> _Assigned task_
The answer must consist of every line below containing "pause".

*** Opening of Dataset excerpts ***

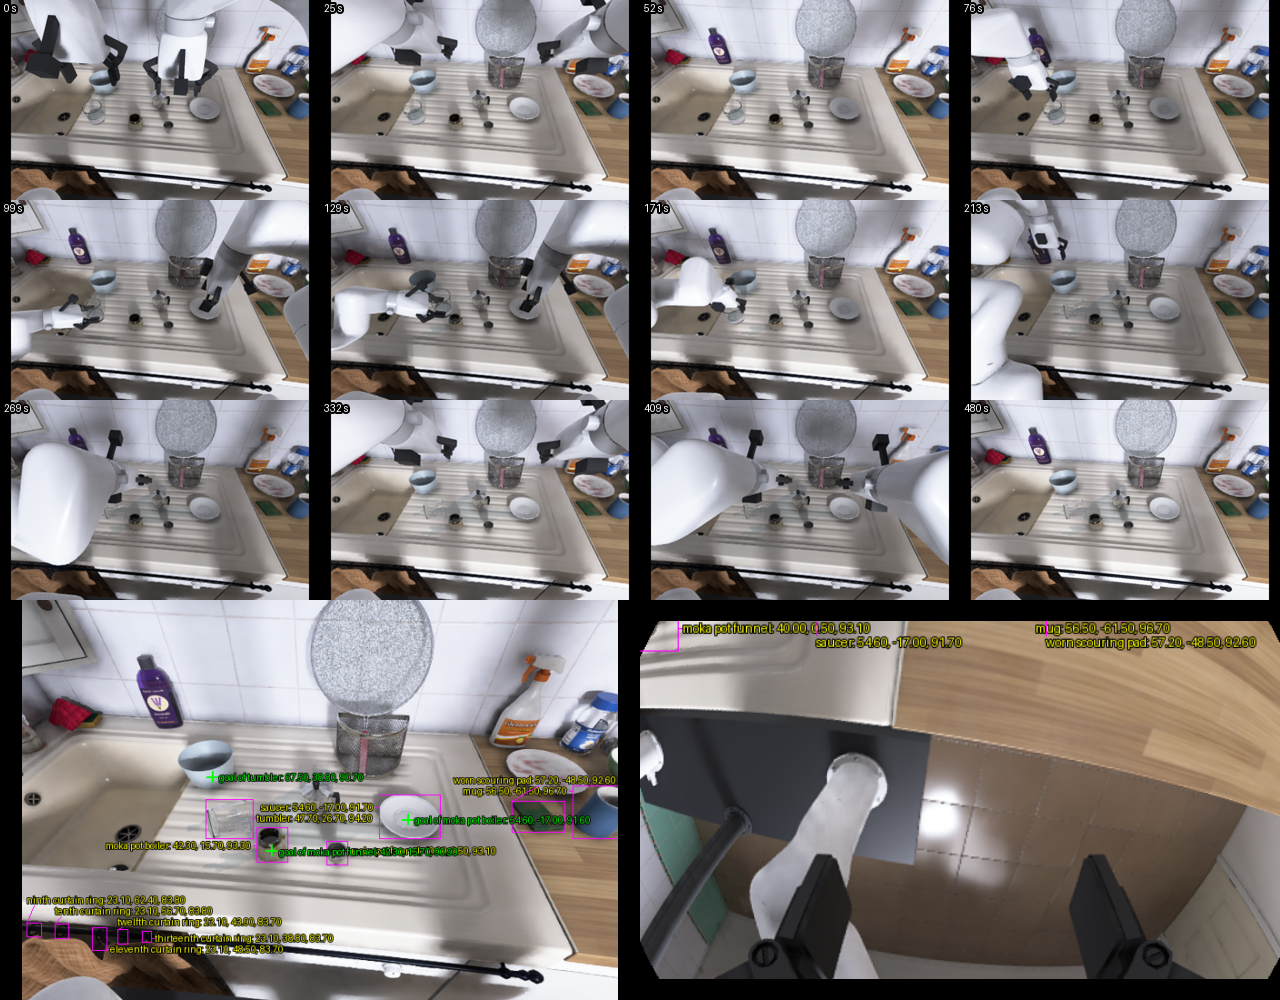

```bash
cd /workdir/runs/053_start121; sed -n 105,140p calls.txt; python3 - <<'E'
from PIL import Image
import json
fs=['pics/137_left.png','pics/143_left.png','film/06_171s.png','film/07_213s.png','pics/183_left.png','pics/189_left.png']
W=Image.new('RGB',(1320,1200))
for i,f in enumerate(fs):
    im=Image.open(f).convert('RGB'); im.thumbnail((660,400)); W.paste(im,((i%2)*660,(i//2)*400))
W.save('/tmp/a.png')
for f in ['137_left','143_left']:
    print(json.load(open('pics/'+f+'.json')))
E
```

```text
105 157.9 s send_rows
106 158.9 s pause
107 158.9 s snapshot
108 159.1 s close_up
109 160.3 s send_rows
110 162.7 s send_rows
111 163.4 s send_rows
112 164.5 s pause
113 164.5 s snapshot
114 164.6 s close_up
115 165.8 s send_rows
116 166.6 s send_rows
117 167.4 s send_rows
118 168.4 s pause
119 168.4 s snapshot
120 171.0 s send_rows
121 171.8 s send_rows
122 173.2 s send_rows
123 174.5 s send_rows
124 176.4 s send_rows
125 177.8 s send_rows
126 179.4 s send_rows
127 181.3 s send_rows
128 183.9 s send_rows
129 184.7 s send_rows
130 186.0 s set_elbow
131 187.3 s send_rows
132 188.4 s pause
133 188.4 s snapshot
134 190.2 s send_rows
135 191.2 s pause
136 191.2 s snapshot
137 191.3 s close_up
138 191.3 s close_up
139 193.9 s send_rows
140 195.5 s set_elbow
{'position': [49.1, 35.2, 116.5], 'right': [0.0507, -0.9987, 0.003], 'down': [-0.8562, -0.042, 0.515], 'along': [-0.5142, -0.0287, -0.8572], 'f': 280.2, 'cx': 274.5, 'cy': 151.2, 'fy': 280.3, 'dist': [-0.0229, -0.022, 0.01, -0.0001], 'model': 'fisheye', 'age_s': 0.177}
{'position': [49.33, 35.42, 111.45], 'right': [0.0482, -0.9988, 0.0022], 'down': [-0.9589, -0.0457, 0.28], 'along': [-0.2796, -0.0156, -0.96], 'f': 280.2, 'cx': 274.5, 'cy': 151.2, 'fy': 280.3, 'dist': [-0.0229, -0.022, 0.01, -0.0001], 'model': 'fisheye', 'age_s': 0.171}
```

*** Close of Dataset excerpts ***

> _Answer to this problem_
106 158.9 s pause
112 164.5 s pause
118 168.4 s pause
132 188.4 s pause
135 191.2 s pause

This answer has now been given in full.